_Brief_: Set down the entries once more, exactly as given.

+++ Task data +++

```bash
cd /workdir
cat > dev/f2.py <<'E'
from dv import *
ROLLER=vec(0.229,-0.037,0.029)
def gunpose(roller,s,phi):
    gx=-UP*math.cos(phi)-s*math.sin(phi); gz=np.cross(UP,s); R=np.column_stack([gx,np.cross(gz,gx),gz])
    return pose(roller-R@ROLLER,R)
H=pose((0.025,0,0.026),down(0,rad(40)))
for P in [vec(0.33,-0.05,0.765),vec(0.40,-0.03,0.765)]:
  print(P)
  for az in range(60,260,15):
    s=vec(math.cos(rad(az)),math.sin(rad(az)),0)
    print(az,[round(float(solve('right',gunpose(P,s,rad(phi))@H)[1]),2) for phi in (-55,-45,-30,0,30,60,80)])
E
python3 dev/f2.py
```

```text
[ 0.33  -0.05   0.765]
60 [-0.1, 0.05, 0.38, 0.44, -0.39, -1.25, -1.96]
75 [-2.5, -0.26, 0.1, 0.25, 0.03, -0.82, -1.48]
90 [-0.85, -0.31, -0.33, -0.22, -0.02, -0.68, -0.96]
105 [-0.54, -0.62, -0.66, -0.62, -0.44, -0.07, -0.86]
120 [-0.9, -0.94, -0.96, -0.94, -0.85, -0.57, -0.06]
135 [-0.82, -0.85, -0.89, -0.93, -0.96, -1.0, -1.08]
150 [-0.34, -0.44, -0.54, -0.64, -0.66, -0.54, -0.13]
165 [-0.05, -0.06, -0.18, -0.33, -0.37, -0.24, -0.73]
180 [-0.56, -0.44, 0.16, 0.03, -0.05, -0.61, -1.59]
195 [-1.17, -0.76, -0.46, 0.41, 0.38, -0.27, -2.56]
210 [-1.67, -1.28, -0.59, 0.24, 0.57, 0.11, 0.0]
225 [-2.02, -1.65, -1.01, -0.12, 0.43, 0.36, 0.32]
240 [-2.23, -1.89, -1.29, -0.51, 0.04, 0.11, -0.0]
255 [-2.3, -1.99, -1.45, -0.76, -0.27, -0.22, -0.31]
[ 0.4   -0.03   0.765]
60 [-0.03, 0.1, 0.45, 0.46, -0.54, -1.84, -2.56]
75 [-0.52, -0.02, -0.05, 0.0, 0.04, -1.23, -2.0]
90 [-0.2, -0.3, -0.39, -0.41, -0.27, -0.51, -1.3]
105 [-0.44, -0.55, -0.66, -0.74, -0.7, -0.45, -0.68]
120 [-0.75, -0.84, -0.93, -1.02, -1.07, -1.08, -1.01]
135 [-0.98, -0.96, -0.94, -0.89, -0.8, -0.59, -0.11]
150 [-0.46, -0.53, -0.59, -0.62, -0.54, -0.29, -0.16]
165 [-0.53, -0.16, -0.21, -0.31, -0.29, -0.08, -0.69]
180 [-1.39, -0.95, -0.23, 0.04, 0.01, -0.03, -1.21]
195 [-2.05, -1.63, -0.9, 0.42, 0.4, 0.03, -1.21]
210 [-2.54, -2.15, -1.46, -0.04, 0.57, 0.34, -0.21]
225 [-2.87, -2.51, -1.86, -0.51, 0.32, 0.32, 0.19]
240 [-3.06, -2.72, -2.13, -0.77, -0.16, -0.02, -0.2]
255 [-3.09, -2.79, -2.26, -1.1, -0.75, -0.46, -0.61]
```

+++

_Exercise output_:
```bash
cd /workdir
cat > dev/f2.py <<'E'
from dv import *
ROLLER=vec(0.229,-0.037,0.029)
def gunpose(roller,s,phi):
    gx=-UP*math.cos(phi)-s*math.sin(phi); gz=np.cross(UP,s); R=np.column_stack([gx,np.cross(gz,gx),gz])
    return pose(roller-R@ROLLER,R)
H=pose((0.025,0,0.026),down(0,rad(40)))
for P in [vec(0.33,-0.05,0.765),vec(0.40,-0.03,0.765)]:
  print(P)
  for az in range(60,260,15):
    s=vec(math.cos(rad(az)),math.sin(rad(az)),0)
    print(az,[round(float(solve('right',gunpose(P,s,rad(phi))@H)[1]),2) for phi in (-55,-45,-30,0,30,60,80)])
E
python3 dev/f2.py
```

```text
[ 0.33  -0.05   0.765]
60 [-0.1, 0.05, 0.38, 0.44, -0.39, -1.25, -1.96]
75 [-2.5, -0.26, 0.1, 0.25, 0.03, -0.82, -1.48]
90 [-0.85, -0.31, -0.33, -0.22, -0.02, -0.68, -0.96]
105 [-0.54, -0.62, -0.66, -0.62, -0.44, -0.07, -0.86]
120 [-0.9, -0.94, -0.96, -0.94, -0.85, -0.57, -0.06]
135 [-0.82, -0.85, -0.89, -0.93, -0.96, -1.0, -1.08]
150 [-0.34, -0.44, -0.54, -0.64, -0.66, -0.54, -0.13]
165 [-0.05, -0.06, -0.18, -0.33, -0.37, -0.24, -0.73]
180 [-0.56, -0.44, 0.16, 0.03, -0.05, -0.61, -1.59]
195 [-1.17, -0.76, -0.46, 0.41, 0.38, -0.27, -2.56]
210 [-1.67, -1.28, -0.59, 0.24, 0.57, 0.11, 0.0]
225 [-2.02, -1.65, -1.01, -0.12, 0.43, 0.36, 0.32]
240 [-2.23, -1.89, -1.29, -0.51, 0.04, 0.11, -0.0]
255 [-2.3, -1.99, -1.45, -0.76, -0.27, -0.22, -0.31]
[ 0.4   -0.03   0.765]
60 [-0.03, 0.1, 0.45, 0.46, -0.54, -1.84, -2.56]
75 [-0.52, -0.02, -0.05, 0.0, 0.04, -1.23, -2.0]
90 [-0.2, -0.3, -0.39, -0.41, -0.27, -0.51, -1.3]
105 [-0.44, -0.55, -0.66, -0.74, -0.7, -0.45, -0.68]
120 [-0.75, -0.84, -0.93, -1.02, -1.07, -1.08, -1.01]
135 [-0.98, -0.96, -0.94, -0.89, -0.8, -0.59, -0.11]
150 [-0.46, -0.53, -0.59, -0.62, -0.54, -0.29, -0.16]
165 [-0.53, -0.16, -0.21, -0.31, -0.29, -0.08, -0.69]
180 [-1.39, -0.95, -0.23, 0.04, 0.01, -0.03, -1.21]
195 [-2.05, -1.63, -0.9, 0.42, 0.4, 0.03, -1.21]
210 [-2.54, -2.15, -1.46, -0.04, 0.57, 0.34, -0.21]
225 [-2.87, -2.51, -1.86, -0.51, 0.32, 0.32, 0.19]
240 [-3.06, -2.72, -2.13, -0.77, -0.16, -0.02, -0.2]
255 [-3.09, -2.79, -2.26, -1.1, -0.75, -0.46, -0.61]
```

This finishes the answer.